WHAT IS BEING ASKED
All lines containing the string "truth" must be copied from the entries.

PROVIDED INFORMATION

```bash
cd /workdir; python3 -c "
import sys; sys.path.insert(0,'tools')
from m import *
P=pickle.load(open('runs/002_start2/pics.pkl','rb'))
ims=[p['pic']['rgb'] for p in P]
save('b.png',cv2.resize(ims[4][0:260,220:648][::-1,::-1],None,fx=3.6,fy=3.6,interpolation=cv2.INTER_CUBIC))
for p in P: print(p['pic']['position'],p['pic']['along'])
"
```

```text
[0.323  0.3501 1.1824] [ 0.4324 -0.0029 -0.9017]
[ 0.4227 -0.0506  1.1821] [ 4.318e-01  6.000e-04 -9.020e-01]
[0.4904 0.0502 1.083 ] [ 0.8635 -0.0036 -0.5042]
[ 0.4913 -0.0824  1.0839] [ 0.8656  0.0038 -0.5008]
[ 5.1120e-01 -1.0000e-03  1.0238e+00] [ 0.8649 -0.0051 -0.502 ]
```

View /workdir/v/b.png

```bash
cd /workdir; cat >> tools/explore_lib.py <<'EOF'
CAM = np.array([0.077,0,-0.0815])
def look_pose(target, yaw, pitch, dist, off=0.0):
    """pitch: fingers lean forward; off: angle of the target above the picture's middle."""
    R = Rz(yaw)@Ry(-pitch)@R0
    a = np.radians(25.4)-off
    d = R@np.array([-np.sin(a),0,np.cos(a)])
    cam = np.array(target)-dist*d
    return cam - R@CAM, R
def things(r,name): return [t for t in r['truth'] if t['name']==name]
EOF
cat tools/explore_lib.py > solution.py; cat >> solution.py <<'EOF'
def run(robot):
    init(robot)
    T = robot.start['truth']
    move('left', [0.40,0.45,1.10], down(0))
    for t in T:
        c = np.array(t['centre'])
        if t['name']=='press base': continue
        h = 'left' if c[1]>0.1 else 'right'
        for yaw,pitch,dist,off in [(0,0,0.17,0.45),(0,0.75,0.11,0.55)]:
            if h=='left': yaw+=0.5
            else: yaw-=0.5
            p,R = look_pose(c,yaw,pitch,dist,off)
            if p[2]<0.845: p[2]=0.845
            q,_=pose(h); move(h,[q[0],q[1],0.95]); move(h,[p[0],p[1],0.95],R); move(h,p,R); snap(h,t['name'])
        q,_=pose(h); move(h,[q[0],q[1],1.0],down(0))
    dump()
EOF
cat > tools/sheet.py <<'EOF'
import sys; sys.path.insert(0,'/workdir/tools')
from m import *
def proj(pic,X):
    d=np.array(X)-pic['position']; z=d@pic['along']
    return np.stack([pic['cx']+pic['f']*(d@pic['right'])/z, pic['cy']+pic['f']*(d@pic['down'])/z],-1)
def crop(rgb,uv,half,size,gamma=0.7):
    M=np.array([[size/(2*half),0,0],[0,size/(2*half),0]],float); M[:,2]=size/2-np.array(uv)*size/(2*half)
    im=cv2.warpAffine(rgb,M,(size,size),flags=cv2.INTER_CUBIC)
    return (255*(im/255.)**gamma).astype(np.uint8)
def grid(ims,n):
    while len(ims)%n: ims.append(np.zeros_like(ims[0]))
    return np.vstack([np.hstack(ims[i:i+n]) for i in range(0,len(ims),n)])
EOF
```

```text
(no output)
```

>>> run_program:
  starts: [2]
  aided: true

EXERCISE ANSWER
def things(r,name): return [t for t in r['truth'] if t['name']==name]
    T = robot.start['truth']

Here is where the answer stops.